Tired of poultry, the experimental chemist
Slouched under the laboratory light.
His assistant, Phyllis, for whom he had
An eye, had crept out at exactly five
Leaving the mad old man there
Beneath all the flourescent tubes.

Soon, through the window, the lunar
Rays shone. The landscape brilliantly
Lit up, by the reflections from frost.
But the old man lay among the poultry
Droppings, a victim, as local police termed it,
Of  "Desperate, Unrequited Love."

Phyllis' life was changed by the event.
No sooner had she attended Georg's
Funeral, than she abandoned her staid old ways.
Parties all night, festivals at which
Her nudity glittered with the aspics,
Poetry readings in little cellar bars!

--Her life was changed. She bought a dog.
In the park, for free, they
Fondled her near The Fountain. Enough
Had soon happened to fill a lifetime.
Then, tired of the Arts & Sciences of Men,
Phyllis crept home to gentle Peoria.

In Peoria, Phyllis was somehow unsatisfied.
Her restless ways became apparent
To her parents, and one day, as she
Was returning from the corner soda parlor
With the local plumber, her parents
Drew her aside. "Our dear Phyll," they

Said, "you are insufficiently happy here.
You are not the little girl we knew
Who went wincing up to the attic
Tenderly, when struck, and would not
Come down for a week; you seem more hip
Now, and very unlikely to stay

More than an unhappy few months more here.
Why don't you get out and leave now?"
Phyllis filled her bags with their money
And went down the highway, a victim
Of inherited kindliness, troubled
By remembrances of recent events....





MOTIONS

Carrying in the black bundle
                                                    the evening paused on the roadway
To tug at the ribbons around it
                                                       to peek beneath the wrapping-paper
While mumbling to itself
Then carried it another fifty feet
And stopped by the roadside
                                                 sat down
And turned it upsidedown shook the package listened to it rattle
Then trotted away
                               into the privacy of a little group of roadside trees...
It returned smiling
                                  but carrying nothing
O lovely unpredictable
                                        hour





THE HELPER

To be helpful
To lift up someone's eyelid at midnight
To observe their lack of vigor
To grasp them by one arm and drag them out of the room and downstairs
And dress them in an old oilskin against black insects buzzing around a lamp in the hall
Then to drag them down the front flight of stairs
And to place them in the trunk of the car, afterwards locking it carefully for safety
Then to drive them out to the country
Down all those dark, deserted roads, with only the black night butterflies alert
And there, in the country, to find a quiet, relaxing place
Perhaps on a knoll or in a darkness-shrouded field or under a bridge with the water tricklings
      writing maledictions over everything
And to bury them there
In the oilskin
With the insects still keeping their distance
And to bury them deeply and undiscoverably

--To be this helpful
Is unappreciated, often.







 Biography

Michael Benedikt was born in 1935 in New York City. He received his B.A. from New York University and earned a Master's Degree in English & Comparative Literature from Columbia University.[1]

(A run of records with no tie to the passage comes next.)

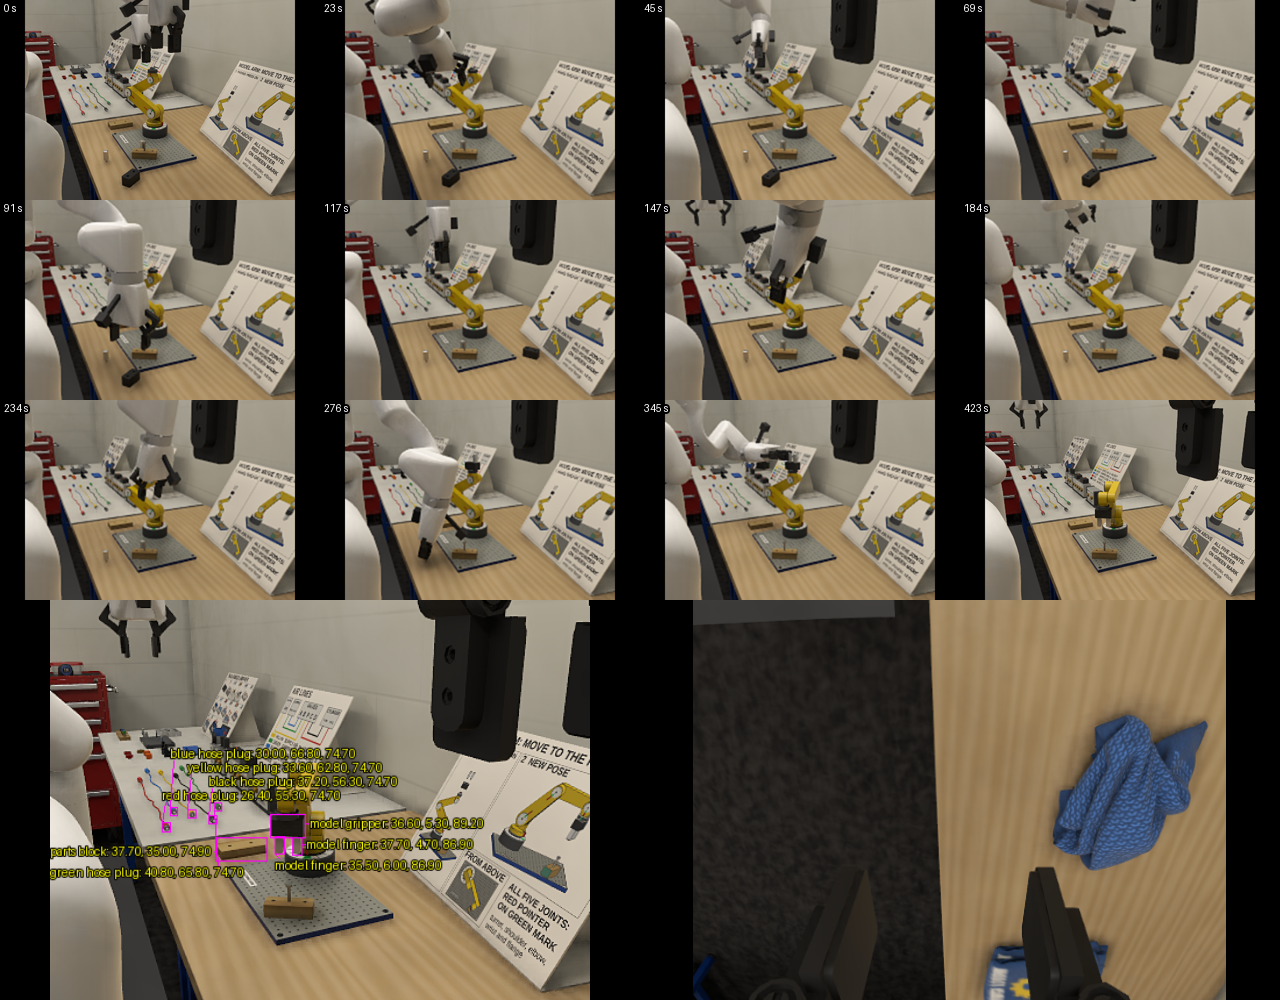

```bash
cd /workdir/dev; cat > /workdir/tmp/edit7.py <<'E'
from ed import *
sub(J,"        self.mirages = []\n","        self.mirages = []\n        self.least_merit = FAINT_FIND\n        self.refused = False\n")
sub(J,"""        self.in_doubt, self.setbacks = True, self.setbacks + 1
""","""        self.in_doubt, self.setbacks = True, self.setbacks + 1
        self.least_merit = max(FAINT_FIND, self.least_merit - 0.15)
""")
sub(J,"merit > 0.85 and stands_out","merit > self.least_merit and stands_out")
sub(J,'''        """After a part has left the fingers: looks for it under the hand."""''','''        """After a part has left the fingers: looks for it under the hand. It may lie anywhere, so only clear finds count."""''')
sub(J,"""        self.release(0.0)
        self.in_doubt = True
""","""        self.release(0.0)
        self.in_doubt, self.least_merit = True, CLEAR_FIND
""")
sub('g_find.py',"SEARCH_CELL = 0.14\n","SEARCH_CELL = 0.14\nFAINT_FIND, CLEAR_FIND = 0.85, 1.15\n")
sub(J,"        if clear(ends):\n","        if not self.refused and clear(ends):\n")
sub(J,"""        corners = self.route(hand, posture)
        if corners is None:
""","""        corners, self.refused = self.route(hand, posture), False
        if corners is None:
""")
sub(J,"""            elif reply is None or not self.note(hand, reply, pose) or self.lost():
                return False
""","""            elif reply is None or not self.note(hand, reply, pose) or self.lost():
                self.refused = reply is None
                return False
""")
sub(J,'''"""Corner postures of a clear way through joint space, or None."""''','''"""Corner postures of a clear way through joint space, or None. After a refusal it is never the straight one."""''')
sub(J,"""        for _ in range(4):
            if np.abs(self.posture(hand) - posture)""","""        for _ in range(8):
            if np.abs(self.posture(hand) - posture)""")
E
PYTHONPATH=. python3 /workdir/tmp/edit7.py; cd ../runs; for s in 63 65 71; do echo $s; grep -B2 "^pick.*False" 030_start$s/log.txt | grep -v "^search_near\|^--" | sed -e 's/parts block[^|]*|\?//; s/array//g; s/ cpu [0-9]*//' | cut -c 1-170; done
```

Prior to publishing his first collection of poetry, Benedikt co-edited three anthologies of 20th-Century Poetic Theatre from abroad. His anthology of twentieth-century American plays was issued in 1968. He was also the editor of two landmark anthologies of twentieth-century poetry: The Poetry of Surrealism in 1974; and The Prose Poem: An International Anthology in 1976. Benedikt was Poetry Editor for The Paris Review from 1975 to 1978. His editorial selections are represented in The Paris Review Anthology in 1990. Occasionally active as a critic/journalist, he is also a former Associate Editor of Art News and Art International. His literary criticism has appeared in Poetry and The American Book Review.

Poems as yet uncollected in book form have appeared in the 1990s in such literary magazines as Agni, Iowa Review, Michigan Quarterly Review, The New Republic, The Paris Review, and Partisan Review. His honors include a New York State Council for The Arts Grant, a Guggenheim Foundation Fellowship, and an NEA Fellowship. He has taught at Bennington, Sarah Lawrence, Vassar, Hampshire Colleges, and at Boston University.[1]
Work
Poetry

    The Badminton at Great Barrington; or, Gustave Mahler & The Chattanooga Choo-Choo (University of Pittsburgh Press, 1980)
    Night Cries (prose poems, 1976)
    Mole Notes (prose poems, 1971)
    Sky (1970)
    The Body (1968)

Anthologies

    Modern French Theatre: The Avant-Garde, Dada, & Surrealism (1964)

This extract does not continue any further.